Overall, same store sales increased 2.4 percent, beating expectations of a roughly flat performance. Company stock rose nearly 1 percent in early morning trading, to $89.35.

"We are strengthening our focus on the global priorities that are most impactful to our customers -- optimizing our menu, modernizing the customer experience and broadening accessibility to our brand to move our business forward," McDonald's CEO Don Thompson said in a statement.

While the sales report is likely to be a boon for the burger giant, investors don’t expect company performance to return to normal levels until early 2013. Winter is typically the slow period for fast food chains, with summer typically being the busiest season.

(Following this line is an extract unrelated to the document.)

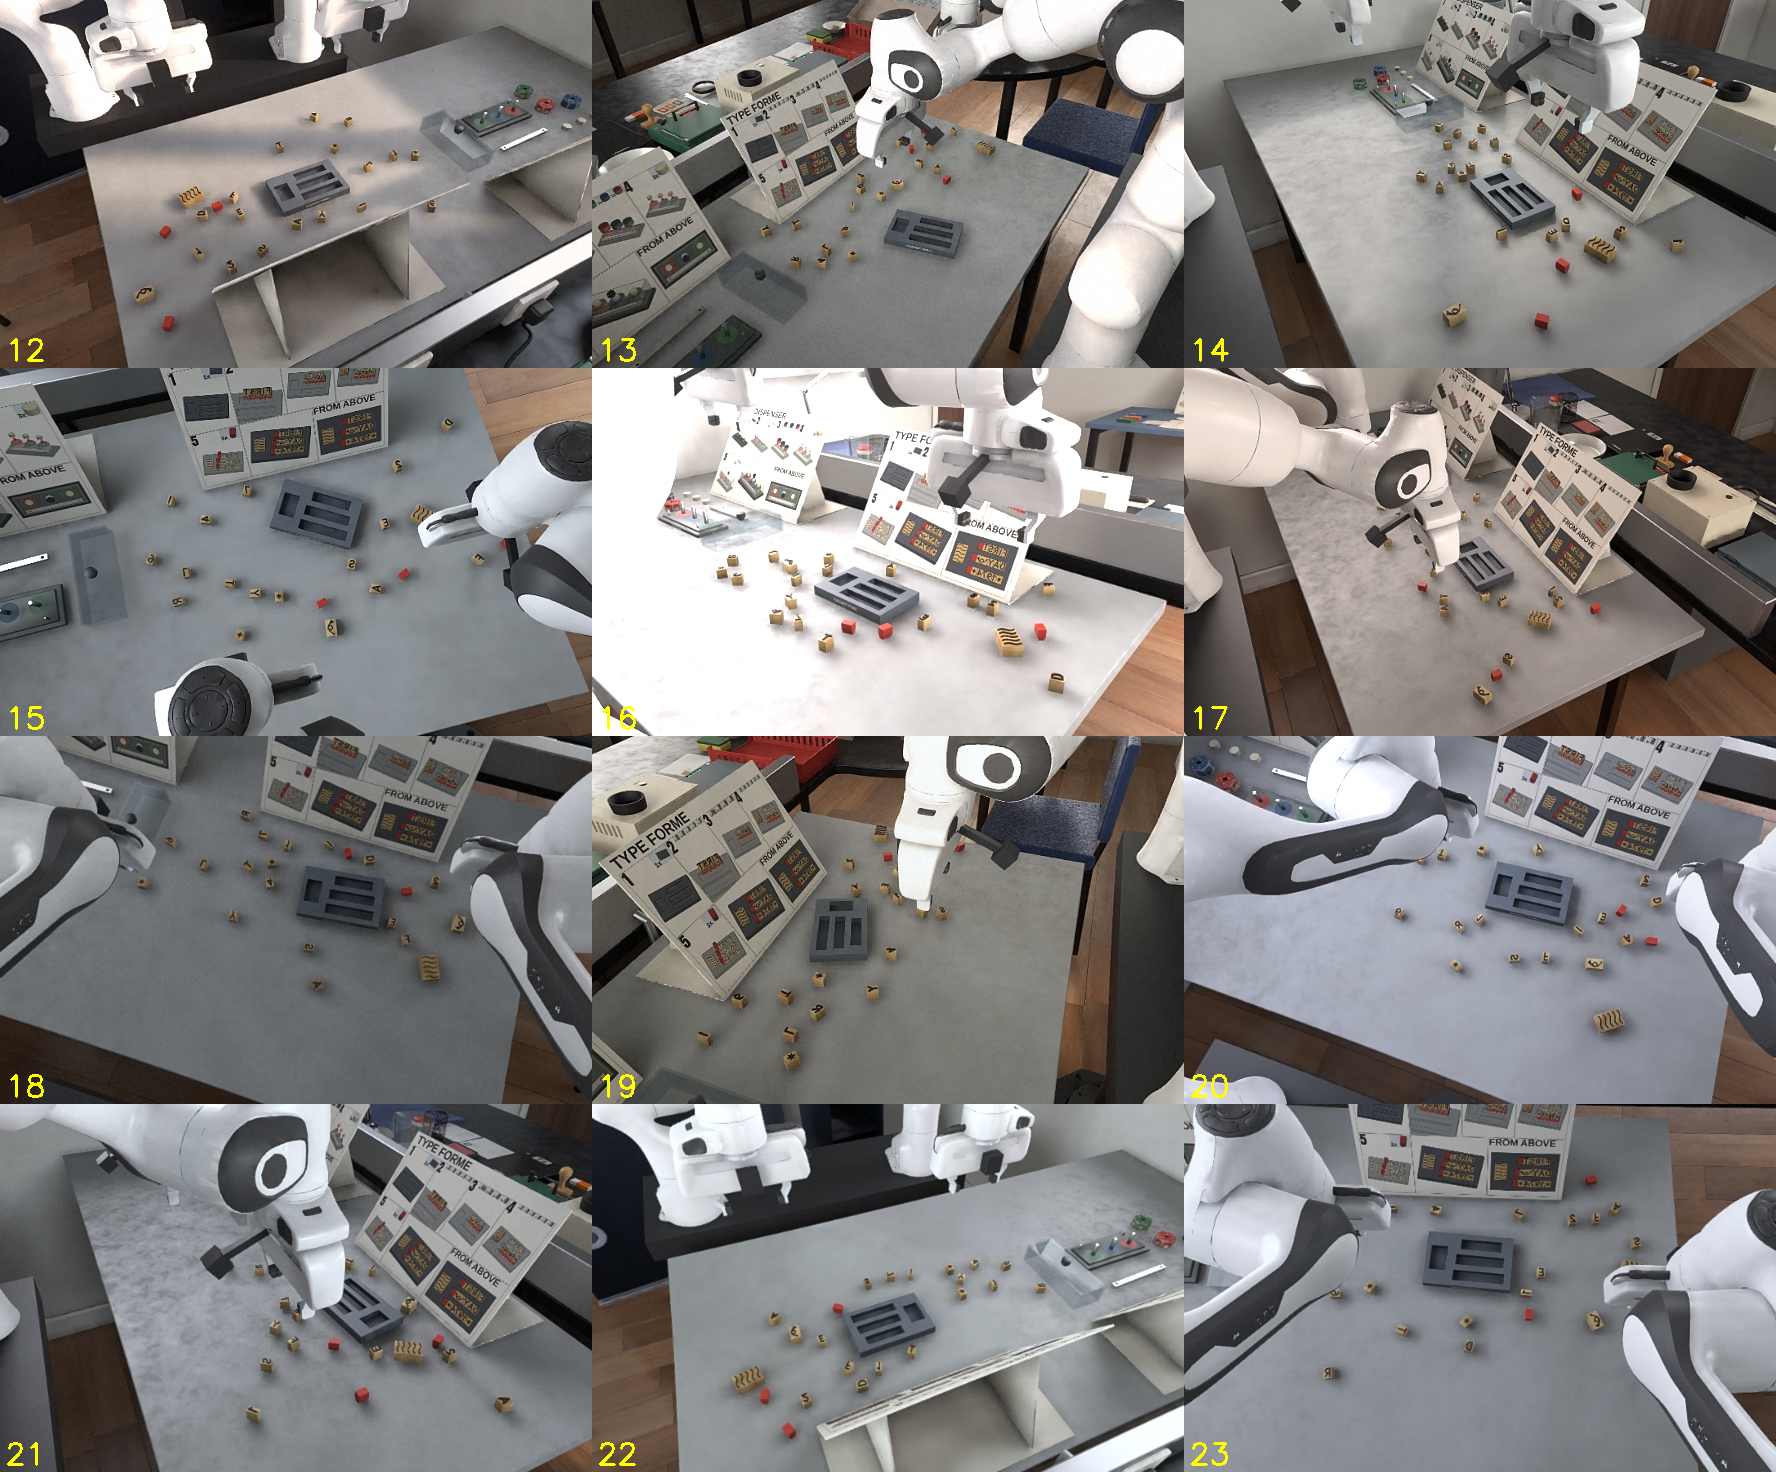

Baird analyst David Tarantino raised his fourth quarter earnings estimate by a penny Monday morning following the sales announcement. He wrote that while company performance "could remain soft" through the first quarter of 2013, "the November sales report supports our thesis that McDonald's can achieve better performance in 2013 as a whole, with results aided by planned initiatives (including increased emphasis on value plus premium offerings across markets), fewer cost pressures, and less negative currency translation."

The chain has taken a tough stance on slipping U.S. sales. The company’s October sales, which slipped 2.2 percent, marked the first decline in more than nine years. Days later, McDonald’s said U.S. president Jan Fields had resigned and would be replaced by Jeff Stratton.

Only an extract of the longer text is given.